In the summer of 1953, Indiana-born, New York City-based painter Stephen Pace (1918-2010) made his first trip to Maine. On that fateful tour, Pace and two artist friends spent a month on Monhegan and then headed north and east to further explore.
As art historian Martica Sawin relates in her monograph Stephen Pace (2004), “on a whim [they] turned onto a road that led down a long peninsula to terminate in a bridge to Deer Isle.”
Camping on the shore near Stonington, Pace, like John Marin, William Kienbusch, the Zorachs, Siri Beckman, Jill Hoy, and so many other artists before and after him, fell in love with the place. After many summer visits, in 1973 he and his wife Palmina purchased a yellow farmhouse, their home in Maine.
Faced with a vibrant island world, this celebrated abstract expressionist shifted his sights from inner visions to coastal subjects without losing the drive of his previous work.
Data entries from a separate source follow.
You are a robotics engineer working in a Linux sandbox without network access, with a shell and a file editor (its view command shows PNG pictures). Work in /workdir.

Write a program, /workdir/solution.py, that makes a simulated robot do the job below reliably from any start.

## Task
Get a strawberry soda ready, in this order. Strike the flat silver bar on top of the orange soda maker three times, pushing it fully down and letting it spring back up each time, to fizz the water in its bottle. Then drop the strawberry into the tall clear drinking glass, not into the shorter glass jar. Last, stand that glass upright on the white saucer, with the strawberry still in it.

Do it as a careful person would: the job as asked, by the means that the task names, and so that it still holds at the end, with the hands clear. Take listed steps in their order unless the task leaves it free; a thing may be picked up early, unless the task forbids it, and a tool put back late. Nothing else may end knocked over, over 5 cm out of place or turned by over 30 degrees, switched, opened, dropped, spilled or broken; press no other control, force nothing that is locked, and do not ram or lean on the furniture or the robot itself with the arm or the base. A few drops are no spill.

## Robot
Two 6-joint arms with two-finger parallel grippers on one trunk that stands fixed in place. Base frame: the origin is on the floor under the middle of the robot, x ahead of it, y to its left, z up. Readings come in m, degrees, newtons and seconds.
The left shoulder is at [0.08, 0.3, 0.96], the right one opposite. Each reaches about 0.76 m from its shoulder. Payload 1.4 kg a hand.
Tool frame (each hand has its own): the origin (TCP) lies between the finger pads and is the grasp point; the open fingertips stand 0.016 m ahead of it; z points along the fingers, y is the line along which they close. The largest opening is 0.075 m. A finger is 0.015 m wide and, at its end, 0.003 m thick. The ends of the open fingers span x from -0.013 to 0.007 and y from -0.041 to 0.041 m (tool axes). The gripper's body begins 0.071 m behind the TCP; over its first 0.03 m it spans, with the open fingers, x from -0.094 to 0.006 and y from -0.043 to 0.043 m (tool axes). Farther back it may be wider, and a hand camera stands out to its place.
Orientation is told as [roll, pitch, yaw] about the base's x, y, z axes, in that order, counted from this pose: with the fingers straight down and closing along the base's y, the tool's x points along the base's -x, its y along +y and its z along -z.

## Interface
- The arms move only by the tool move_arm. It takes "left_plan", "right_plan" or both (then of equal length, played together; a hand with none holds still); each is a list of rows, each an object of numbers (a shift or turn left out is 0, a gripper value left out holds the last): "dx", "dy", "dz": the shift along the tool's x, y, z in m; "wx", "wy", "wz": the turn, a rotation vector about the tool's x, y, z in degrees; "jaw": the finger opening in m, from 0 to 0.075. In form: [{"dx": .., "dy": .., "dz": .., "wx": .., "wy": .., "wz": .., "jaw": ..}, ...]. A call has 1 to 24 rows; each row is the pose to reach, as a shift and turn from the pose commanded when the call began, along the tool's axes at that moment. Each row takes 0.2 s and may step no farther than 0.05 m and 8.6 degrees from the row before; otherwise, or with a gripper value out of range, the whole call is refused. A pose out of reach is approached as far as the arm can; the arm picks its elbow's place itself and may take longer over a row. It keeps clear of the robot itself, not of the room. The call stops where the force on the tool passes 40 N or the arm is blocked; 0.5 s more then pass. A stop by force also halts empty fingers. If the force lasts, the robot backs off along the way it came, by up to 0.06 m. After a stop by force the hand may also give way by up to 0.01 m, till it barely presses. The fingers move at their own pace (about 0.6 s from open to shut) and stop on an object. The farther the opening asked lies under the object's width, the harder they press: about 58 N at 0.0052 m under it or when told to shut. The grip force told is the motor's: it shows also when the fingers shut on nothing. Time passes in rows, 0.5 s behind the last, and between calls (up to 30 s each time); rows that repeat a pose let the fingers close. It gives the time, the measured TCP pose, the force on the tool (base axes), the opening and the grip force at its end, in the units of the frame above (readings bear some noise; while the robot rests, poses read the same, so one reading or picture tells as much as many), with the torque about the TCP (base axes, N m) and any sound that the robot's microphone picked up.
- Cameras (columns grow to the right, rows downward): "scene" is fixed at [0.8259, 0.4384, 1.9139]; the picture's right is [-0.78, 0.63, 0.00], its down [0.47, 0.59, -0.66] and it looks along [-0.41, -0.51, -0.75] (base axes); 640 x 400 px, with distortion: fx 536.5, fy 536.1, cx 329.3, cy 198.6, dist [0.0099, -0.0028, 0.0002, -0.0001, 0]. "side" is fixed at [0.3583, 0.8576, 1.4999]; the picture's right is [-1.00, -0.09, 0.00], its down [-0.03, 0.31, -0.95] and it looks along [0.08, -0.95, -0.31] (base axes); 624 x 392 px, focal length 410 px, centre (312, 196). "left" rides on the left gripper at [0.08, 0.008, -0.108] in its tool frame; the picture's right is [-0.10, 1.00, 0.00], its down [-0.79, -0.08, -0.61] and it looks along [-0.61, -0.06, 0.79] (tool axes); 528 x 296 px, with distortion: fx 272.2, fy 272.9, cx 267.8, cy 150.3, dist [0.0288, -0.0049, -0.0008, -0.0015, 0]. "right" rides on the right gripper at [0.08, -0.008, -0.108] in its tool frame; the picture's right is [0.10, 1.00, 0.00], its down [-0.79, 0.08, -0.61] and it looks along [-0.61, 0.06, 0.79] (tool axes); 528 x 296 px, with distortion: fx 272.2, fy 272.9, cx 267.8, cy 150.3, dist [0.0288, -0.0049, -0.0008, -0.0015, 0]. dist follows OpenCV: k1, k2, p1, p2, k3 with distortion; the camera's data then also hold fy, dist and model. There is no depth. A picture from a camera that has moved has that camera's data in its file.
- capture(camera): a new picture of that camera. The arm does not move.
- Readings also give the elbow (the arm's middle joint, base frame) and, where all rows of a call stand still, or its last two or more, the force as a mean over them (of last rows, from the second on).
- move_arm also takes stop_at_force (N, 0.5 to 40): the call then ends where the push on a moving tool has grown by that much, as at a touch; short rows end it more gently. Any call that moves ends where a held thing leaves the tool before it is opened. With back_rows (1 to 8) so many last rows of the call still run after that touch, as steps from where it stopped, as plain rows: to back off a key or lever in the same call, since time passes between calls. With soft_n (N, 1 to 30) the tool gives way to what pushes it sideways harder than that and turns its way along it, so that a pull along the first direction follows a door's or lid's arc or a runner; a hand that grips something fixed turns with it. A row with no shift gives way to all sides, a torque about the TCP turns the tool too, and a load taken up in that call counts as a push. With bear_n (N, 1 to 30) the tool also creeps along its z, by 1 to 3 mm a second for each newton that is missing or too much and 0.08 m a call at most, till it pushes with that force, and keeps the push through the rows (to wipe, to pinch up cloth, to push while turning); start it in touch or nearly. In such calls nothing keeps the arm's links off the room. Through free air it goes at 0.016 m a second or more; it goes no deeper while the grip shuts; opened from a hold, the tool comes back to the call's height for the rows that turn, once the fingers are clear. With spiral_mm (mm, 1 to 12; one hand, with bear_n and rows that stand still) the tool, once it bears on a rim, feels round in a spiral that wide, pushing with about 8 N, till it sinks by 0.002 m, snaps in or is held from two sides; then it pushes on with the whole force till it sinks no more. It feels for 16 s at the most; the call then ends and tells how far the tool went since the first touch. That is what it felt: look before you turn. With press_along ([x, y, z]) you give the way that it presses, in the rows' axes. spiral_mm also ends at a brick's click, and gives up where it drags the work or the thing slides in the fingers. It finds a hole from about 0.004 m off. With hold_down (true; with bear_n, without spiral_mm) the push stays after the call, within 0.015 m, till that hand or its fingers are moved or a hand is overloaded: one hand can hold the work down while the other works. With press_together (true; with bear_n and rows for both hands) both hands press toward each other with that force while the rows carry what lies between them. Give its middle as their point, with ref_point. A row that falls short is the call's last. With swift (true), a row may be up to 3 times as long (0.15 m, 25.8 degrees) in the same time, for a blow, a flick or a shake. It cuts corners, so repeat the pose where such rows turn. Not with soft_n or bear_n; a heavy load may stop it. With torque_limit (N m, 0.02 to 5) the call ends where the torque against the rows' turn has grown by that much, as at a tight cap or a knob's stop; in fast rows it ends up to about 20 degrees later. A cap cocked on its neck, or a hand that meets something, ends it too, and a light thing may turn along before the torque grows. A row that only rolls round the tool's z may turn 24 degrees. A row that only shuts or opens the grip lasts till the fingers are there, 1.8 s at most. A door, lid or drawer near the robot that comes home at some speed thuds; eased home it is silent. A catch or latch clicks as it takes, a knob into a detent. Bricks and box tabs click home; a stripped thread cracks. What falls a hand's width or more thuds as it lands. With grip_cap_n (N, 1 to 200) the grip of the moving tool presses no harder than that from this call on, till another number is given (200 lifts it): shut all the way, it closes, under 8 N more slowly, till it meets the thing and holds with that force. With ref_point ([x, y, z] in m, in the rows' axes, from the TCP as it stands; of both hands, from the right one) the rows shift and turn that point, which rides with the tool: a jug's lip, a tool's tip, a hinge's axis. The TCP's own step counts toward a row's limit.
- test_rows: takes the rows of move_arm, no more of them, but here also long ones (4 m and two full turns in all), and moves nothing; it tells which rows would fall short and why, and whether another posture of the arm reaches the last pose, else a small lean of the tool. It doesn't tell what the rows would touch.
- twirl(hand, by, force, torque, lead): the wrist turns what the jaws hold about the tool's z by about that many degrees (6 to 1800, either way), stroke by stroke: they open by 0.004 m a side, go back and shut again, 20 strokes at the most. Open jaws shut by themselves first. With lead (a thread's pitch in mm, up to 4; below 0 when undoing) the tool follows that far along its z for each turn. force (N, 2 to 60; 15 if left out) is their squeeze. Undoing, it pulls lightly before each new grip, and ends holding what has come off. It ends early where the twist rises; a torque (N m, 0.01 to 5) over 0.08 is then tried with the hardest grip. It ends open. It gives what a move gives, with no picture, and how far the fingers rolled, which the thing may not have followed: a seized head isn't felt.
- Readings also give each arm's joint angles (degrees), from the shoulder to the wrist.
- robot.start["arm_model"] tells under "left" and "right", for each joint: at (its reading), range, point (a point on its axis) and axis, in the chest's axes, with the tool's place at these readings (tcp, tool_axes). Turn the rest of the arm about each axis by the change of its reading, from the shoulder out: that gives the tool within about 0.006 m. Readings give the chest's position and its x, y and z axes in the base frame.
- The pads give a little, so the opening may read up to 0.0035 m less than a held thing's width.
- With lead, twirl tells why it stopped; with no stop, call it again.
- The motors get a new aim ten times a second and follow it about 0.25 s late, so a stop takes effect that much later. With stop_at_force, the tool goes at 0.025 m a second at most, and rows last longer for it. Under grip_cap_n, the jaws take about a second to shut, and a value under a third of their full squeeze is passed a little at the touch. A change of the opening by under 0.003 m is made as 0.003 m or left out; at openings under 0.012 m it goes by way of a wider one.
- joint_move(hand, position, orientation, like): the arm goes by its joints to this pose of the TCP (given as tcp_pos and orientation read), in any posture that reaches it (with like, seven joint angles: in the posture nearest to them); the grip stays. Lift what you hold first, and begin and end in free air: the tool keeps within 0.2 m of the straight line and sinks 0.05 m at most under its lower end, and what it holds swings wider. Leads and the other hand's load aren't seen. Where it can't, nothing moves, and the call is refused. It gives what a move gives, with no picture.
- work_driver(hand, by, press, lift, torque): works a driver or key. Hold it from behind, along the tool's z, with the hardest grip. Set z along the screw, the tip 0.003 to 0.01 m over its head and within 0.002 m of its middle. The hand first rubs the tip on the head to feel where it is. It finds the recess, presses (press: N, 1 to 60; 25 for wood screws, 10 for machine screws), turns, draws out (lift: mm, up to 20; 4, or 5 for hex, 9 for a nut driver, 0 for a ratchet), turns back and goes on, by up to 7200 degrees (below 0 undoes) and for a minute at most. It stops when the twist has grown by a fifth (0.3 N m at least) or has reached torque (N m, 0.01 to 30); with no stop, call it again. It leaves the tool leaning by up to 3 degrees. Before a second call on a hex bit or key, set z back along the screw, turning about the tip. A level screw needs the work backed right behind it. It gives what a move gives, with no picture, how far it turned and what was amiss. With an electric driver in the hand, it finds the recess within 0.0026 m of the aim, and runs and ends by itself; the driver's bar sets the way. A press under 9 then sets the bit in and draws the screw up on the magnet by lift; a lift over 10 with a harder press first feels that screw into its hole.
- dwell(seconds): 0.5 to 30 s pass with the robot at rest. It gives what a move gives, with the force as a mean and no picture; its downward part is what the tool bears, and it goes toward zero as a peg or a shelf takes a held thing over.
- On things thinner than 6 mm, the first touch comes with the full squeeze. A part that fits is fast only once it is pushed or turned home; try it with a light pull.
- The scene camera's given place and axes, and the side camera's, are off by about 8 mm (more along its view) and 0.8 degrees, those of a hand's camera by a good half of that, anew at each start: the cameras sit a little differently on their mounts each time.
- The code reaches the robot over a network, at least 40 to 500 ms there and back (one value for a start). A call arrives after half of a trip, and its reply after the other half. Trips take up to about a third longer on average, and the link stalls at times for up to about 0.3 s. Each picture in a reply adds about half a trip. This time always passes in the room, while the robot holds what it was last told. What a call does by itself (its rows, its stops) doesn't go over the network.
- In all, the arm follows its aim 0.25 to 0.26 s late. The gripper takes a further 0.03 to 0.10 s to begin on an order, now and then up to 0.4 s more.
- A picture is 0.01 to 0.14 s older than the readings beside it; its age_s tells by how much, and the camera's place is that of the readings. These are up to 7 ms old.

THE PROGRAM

Wielding a wide and swift brush, Pace captured Stonington scenes with gestural bravado, the paint seemingly swept across the surface.
Pace frequented the town’s working waterfront in search of subjects. He focused on the lobstermen engaged in their daily tasks: moving lobster gear, unloading at Duryea’s pier, setting out for the day. He also painted lobstermen at sea, hauling traps and banding lobsters, and clammers bent to their work on nearby mud flats.
“Loading Bait No. 6” captures the action at the Stonington co-op. Two men, one in the door of the bait shed, the other standing on the deck of his boat, maneuver a wide basket that hangs in mid-air. The boat’s white stay sail, or spanker, slices up through the painting. This triangular piece of canvas, which keeps the boat headed into the wind and helps reduce rolling in waves, adds a dynamic element to the composition.
Pace’s palette and brushwork display a freedom that nonetheless represents reality.
“He has watched his fisherman and clam digger neighbors go through the familiar motions of their work so many times,” Sawin observed, “that he can with seeming ease set down the essence of a gesture or stance with a few strokes of his brush.” His paintings, she concluded, are “essentially a celebration of visual pleasure.”
The couple’s legacy to Maine is remarkable. They donated their beloved Stonington home to the Maine College of Art and Design, which uses it for artist residencies. Fryeburg Academy named its art space the Stephen and Palmina Pace Gallery.
And a foundation bearing their names, established in 2016, “promotes art as a cultural necessity through the support of working artists and educational programs.”
Pace’s remarkable paintings underpin all those generous gifts to the future. That this painter, born and raised in the Midwest, came to chronicle one of Maine’s busiest waterfronts is something of a wonder—and one more testimonial to the appeal of the coast to artists from everywhere.
More of Stephen Pace’s work can be found at the Dowling Walsh Gallery, which represents his estate. He is the subject of the documentary Stephen Pace: Maine Master.